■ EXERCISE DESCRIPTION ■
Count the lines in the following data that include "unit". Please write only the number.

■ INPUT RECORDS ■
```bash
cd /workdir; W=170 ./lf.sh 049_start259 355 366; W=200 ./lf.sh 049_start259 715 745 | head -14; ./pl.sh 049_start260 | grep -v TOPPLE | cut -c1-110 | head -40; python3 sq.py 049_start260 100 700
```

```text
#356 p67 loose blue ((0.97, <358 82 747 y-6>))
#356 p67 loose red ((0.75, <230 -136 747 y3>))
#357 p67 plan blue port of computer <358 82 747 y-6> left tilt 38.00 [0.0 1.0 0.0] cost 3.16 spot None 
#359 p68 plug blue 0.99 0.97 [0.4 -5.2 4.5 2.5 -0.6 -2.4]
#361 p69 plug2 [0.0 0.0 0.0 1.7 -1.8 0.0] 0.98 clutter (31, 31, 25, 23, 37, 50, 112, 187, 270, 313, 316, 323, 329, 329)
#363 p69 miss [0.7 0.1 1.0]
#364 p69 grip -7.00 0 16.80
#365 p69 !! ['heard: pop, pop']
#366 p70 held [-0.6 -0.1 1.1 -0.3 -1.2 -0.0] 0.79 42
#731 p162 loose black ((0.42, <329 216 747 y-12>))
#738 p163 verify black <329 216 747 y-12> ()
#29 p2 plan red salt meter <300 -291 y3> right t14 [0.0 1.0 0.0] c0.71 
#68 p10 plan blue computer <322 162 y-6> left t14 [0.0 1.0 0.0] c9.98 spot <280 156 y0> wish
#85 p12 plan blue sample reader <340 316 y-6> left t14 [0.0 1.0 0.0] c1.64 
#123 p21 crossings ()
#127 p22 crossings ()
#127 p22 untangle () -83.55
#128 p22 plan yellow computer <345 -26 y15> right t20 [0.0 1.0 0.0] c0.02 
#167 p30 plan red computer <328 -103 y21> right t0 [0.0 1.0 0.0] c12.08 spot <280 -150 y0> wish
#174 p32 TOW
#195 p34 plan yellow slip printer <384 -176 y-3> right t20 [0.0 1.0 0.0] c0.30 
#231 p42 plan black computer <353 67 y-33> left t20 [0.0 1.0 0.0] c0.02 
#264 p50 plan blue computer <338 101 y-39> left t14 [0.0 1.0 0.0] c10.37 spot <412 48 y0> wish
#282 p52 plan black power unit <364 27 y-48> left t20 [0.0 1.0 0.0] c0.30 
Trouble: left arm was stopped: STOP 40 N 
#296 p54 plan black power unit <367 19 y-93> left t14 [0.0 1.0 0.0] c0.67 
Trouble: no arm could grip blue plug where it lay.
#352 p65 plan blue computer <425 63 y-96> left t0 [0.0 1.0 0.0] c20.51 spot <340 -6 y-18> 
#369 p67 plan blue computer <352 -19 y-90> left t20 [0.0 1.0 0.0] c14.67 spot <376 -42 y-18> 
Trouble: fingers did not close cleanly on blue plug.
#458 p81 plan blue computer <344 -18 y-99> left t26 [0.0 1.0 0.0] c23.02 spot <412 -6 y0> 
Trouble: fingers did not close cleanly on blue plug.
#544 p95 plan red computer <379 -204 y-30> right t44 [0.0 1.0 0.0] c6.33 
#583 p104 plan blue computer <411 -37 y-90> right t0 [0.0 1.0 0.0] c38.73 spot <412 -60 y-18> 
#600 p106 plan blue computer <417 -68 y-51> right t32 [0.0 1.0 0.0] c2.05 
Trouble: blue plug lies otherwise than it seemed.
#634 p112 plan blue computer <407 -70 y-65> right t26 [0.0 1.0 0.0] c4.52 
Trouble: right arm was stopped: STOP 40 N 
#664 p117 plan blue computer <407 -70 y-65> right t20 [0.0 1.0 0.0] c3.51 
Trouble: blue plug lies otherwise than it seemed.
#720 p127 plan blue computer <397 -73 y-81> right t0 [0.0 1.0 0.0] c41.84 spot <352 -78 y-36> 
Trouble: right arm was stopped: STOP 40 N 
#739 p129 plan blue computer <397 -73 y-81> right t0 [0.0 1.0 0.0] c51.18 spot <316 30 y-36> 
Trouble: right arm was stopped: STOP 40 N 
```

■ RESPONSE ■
2